Secretary General of OICCI, M. Abdul Aleem, in a letter to Federal Minister for Finance and Revenue has expressed concerns over the government’s decision of bringing amendments in Income Tax act. The OICCI, representing the collective view of top 200 foreign investors has always urged the concerned authorities on the need for Predictability, Consistency, and transparency in policies. Abrupt and frequent changes in law damages the confidence of all investors, more so of foreign investors, and changes without proactively engaging with the key stakeholders, like OICCI, should be avoided, he asserted. 
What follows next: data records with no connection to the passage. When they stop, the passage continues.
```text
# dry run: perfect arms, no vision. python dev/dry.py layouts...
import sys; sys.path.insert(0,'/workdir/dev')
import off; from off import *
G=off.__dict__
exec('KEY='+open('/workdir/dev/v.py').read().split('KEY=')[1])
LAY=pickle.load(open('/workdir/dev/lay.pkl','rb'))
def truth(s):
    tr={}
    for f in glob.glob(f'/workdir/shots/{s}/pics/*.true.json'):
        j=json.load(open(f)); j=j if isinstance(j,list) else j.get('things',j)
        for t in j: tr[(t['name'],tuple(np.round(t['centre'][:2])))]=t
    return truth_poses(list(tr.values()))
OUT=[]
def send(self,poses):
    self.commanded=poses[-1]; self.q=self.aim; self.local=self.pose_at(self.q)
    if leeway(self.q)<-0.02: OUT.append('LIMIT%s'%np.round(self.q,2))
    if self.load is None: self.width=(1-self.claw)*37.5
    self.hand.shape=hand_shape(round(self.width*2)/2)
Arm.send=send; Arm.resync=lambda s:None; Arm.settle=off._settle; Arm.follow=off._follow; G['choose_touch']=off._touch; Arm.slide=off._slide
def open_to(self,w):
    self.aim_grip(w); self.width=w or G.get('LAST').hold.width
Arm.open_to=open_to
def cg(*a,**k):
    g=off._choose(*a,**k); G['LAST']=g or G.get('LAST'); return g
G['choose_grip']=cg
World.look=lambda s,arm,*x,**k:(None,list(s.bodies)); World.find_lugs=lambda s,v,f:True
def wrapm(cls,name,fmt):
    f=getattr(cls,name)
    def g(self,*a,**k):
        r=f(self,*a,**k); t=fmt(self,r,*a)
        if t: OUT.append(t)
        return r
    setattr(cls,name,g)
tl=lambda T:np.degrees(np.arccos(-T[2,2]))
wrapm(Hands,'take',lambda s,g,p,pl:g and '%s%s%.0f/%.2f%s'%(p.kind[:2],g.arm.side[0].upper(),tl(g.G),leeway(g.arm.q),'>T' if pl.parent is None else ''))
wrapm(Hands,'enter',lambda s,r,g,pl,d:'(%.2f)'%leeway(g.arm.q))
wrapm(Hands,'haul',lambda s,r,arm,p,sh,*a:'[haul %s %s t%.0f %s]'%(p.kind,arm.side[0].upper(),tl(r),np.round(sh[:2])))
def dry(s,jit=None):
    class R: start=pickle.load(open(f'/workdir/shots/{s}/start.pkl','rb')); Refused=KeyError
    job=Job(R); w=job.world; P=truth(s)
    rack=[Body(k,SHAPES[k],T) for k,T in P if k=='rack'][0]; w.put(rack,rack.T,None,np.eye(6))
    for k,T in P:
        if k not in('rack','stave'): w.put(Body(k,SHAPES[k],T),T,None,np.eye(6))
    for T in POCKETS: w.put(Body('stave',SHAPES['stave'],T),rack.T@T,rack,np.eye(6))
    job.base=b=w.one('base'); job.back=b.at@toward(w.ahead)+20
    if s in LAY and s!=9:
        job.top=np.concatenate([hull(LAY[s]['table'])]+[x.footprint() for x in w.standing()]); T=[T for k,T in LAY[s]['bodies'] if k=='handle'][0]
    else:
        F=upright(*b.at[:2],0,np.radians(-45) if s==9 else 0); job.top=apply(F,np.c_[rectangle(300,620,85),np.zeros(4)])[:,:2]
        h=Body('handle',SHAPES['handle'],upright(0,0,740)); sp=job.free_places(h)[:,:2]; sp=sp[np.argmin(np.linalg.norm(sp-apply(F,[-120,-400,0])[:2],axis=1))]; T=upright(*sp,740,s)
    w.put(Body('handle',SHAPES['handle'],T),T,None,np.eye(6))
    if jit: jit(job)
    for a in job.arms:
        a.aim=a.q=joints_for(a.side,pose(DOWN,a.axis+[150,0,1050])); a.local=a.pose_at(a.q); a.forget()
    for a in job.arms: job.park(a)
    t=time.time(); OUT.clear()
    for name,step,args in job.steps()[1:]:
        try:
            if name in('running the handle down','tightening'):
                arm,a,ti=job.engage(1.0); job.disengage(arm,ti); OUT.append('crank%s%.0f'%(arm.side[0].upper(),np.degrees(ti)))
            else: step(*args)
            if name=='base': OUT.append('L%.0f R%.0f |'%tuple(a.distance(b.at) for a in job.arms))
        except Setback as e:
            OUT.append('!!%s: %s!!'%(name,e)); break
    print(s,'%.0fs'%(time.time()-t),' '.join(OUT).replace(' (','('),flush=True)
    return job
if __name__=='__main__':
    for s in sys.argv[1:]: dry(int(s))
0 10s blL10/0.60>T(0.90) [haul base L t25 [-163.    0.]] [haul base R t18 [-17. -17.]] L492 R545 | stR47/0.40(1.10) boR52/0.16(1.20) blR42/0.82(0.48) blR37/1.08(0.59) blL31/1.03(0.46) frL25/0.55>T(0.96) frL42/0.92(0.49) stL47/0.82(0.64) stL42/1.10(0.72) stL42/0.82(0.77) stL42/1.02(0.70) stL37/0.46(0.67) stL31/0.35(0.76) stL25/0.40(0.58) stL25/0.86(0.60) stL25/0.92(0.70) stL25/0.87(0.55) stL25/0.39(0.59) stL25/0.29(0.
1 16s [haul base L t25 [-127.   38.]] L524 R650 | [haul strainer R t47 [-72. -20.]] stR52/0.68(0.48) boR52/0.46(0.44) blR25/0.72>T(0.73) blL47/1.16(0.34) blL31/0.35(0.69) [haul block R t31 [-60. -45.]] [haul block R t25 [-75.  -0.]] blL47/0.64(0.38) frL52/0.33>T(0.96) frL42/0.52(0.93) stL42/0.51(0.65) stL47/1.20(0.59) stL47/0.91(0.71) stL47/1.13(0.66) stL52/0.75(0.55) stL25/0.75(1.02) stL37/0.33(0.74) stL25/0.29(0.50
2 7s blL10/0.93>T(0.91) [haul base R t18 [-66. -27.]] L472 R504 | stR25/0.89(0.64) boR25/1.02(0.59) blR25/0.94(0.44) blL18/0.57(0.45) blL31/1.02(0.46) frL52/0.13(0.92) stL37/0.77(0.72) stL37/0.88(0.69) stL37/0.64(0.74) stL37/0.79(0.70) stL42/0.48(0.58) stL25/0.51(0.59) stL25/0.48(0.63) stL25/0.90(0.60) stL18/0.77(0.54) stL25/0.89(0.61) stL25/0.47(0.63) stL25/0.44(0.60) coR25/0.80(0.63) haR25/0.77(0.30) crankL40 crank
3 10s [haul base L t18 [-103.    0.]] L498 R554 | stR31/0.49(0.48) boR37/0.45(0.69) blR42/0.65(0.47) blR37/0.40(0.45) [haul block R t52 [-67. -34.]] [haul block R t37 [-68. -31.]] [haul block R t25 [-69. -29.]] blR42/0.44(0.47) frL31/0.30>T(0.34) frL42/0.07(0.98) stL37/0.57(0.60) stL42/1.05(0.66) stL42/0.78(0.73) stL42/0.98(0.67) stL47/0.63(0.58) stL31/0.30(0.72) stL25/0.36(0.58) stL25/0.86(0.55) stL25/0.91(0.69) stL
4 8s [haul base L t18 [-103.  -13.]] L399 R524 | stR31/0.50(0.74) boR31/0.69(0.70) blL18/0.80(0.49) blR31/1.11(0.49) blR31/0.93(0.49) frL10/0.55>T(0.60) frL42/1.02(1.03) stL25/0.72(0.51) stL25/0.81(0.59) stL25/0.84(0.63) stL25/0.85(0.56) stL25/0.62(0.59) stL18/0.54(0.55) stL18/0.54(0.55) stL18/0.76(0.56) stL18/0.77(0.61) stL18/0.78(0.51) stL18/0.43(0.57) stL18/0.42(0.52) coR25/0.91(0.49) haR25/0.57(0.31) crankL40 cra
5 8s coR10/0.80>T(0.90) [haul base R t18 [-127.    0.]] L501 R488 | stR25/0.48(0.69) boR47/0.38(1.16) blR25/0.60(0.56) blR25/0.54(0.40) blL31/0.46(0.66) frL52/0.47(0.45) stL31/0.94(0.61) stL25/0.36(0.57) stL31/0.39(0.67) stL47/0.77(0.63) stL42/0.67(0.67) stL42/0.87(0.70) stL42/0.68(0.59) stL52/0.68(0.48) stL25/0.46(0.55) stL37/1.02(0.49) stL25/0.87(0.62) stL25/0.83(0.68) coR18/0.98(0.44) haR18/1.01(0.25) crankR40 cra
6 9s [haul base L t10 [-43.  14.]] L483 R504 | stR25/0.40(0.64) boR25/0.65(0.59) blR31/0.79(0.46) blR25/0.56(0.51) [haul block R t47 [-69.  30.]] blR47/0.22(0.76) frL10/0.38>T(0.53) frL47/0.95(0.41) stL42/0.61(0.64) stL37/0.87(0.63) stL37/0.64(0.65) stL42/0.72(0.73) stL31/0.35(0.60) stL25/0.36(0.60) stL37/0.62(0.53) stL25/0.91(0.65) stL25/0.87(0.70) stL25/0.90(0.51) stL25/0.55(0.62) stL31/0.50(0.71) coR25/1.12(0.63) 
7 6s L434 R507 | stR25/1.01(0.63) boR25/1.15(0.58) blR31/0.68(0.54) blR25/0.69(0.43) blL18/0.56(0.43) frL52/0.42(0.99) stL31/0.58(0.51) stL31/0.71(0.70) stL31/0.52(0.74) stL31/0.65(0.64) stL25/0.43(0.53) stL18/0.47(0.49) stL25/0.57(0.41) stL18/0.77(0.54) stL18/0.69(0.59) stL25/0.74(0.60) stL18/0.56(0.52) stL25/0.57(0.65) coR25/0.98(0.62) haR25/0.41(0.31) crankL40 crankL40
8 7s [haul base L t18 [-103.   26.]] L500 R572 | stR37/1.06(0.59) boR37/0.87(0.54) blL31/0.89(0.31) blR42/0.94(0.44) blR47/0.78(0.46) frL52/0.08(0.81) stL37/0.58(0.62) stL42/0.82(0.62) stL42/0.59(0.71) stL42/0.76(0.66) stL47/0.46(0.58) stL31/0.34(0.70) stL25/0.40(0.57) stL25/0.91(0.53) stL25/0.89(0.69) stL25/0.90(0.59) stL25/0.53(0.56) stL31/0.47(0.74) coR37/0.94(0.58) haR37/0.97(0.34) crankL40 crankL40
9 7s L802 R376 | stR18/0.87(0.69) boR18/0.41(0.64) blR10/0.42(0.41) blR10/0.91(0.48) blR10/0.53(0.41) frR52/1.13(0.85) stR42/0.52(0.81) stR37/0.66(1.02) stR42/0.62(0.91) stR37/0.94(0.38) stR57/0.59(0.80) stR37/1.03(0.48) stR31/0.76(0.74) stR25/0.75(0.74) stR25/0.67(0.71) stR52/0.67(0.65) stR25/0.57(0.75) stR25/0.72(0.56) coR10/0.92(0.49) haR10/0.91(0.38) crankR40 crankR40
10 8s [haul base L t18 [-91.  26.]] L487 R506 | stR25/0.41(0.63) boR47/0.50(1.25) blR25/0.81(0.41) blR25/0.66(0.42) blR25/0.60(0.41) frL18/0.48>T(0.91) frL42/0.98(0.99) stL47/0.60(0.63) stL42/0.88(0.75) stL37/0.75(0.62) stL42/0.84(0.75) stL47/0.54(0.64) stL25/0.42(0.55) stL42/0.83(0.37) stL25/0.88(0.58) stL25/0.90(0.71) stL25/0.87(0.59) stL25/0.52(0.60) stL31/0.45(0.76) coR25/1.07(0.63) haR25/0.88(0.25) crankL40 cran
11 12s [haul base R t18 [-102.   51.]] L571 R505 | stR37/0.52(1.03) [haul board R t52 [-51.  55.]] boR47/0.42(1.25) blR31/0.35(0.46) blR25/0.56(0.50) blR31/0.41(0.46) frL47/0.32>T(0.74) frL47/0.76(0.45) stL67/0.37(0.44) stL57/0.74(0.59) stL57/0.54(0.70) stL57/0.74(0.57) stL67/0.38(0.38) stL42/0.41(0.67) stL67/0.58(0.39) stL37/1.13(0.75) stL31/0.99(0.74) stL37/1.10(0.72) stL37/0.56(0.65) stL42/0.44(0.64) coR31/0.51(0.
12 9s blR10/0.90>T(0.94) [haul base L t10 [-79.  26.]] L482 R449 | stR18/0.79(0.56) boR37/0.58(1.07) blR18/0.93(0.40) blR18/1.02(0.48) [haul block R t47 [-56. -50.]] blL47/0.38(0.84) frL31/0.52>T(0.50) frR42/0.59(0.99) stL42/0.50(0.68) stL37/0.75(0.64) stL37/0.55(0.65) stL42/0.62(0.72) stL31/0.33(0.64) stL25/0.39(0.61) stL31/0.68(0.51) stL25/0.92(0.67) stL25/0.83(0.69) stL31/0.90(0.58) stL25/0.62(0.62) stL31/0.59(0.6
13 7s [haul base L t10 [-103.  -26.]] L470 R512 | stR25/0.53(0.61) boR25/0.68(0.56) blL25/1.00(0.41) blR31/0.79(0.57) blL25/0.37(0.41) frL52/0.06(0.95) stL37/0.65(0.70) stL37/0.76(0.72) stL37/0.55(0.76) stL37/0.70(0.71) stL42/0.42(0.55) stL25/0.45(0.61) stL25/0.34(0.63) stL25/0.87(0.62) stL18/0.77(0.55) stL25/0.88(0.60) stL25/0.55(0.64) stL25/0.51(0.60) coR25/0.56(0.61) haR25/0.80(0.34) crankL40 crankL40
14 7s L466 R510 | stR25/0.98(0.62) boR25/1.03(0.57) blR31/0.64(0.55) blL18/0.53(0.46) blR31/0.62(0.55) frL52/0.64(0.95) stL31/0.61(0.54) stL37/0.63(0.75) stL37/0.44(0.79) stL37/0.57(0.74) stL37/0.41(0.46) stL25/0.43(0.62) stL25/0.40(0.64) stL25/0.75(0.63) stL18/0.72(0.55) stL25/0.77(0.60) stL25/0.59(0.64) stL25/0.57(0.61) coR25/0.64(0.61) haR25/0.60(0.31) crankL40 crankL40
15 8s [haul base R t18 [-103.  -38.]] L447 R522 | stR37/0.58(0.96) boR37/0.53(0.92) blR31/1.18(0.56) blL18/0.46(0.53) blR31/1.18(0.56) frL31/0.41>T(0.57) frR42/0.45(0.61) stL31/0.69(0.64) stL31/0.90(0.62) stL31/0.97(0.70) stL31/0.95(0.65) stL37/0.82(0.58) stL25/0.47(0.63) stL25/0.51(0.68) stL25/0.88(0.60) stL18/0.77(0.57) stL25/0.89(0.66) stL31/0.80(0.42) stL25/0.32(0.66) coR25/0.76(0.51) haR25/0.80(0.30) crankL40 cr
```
He said that the initial impression of the OICCI on the proposed amendments is that, while certain anomalies being rectified through this proposed legislation are most welcome, as they would decrease distortions in the existing tax framework. He stressed that  the potential increase in tax collection from withdrawal of exemptions, like, for example, removal of relief on inter-corporate dividends or withdrawing incentives for listing of companies on PSX, would be insignificant, compared to the “confidence damage”. He said that the compliant corporate sector is already taxed heavily, whereas other businesses in the informal economy hardly pay any taxes. If the proposed amendments are approved, the burden on existing taxpayers would further increase, he added. 
“We request you to kindly review withdrawal of exemptions being contemplated and restrict the proposed amendments to addressing anomalies and lacunas in the Income Tax laws to avoid sending wrong signals to foreign investors.” he said.